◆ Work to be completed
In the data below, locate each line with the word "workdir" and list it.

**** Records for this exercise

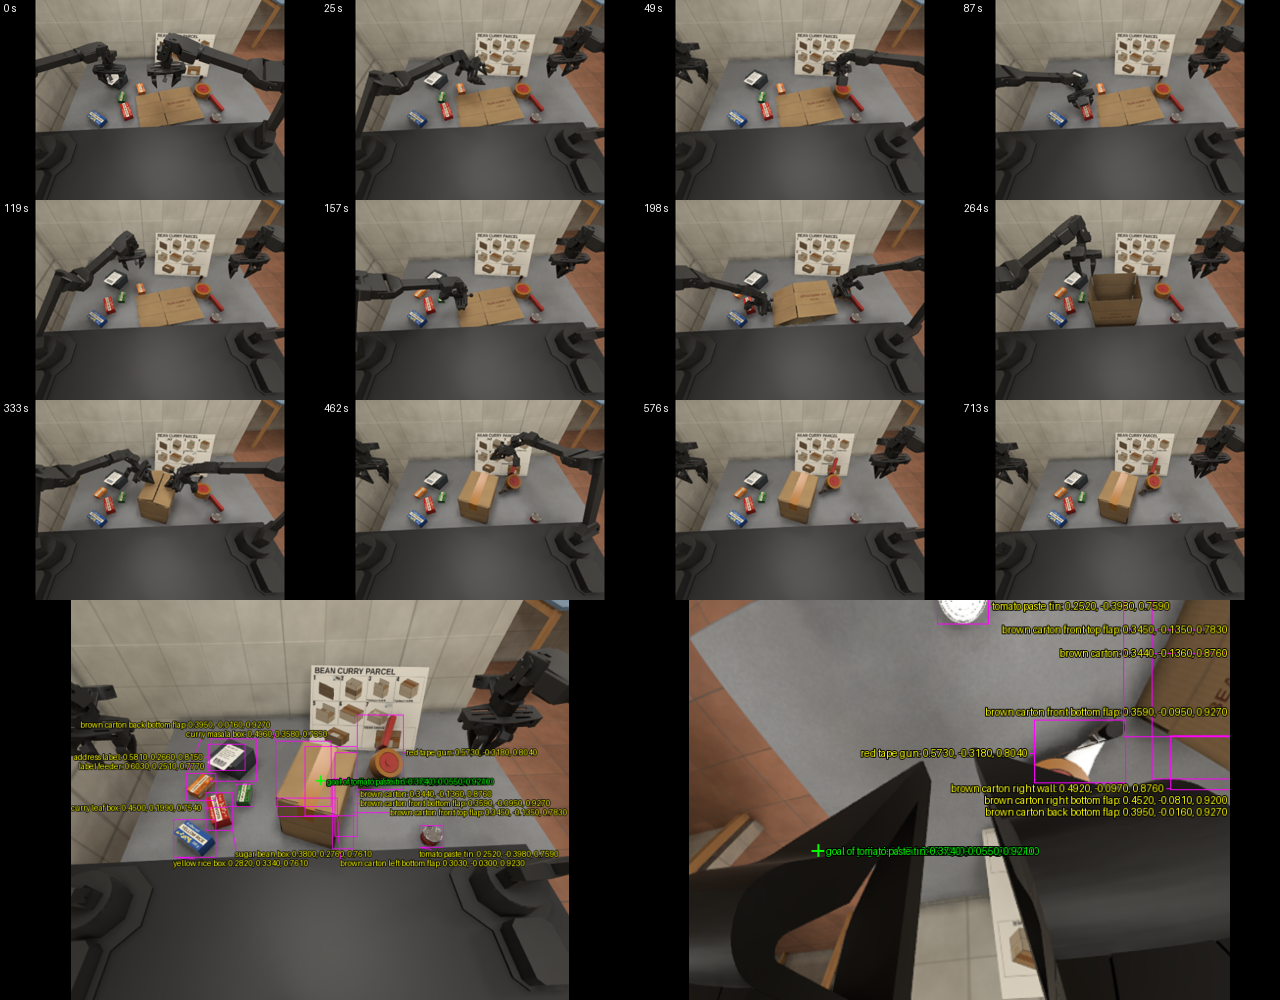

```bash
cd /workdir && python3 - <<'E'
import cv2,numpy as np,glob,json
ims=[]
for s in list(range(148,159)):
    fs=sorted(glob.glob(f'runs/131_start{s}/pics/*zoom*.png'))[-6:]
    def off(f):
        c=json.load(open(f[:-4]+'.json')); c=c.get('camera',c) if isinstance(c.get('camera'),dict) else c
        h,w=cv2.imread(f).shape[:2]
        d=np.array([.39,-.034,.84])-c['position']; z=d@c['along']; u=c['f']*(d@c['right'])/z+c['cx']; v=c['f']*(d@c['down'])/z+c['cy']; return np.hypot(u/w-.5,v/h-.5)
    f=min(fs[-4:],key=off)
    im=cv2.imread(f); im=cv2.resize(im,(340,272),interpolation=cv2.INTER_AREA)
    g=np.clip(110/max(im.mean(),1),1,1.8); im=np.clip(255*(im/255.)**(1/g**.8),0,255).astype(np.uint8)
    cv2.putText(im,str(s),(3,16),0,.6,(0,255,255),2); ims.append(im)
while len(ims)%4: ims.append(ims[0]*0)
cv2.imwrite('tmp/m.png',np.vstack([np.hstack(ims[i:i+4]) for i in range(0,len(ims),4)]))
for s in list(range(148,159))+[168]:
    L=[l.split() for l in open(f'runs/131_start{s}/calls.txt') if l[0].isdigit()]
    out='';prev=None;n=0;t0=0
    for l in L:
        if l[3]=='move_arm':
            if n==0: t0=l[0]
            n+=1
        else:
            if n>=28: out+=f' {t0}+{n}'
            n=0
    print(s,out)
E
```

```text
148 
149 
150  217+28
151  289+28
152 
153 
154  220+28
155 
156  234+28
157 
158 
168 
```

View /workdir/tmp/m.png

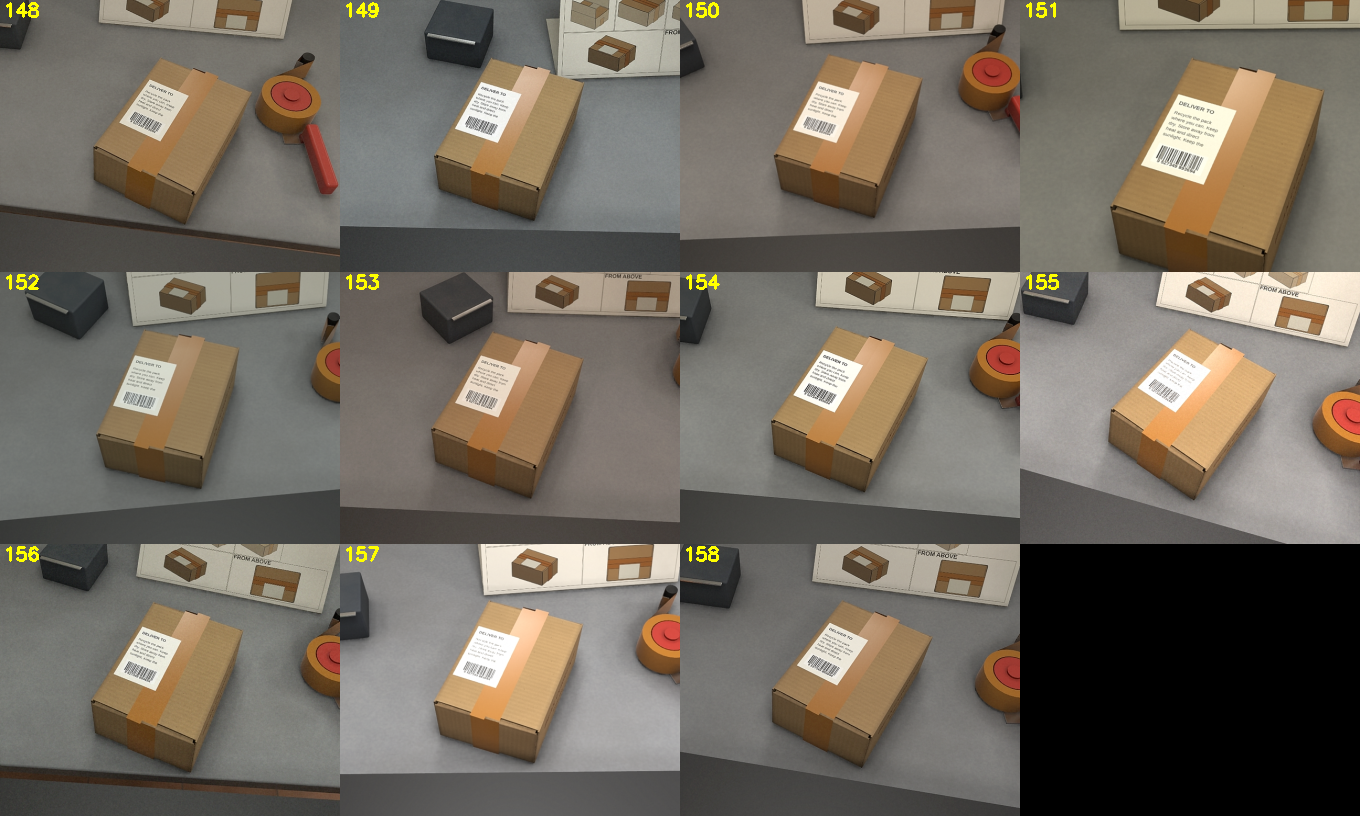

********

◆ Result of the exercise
cd /workdir && python3 - <<'E'
View /workdir/tmp/m.png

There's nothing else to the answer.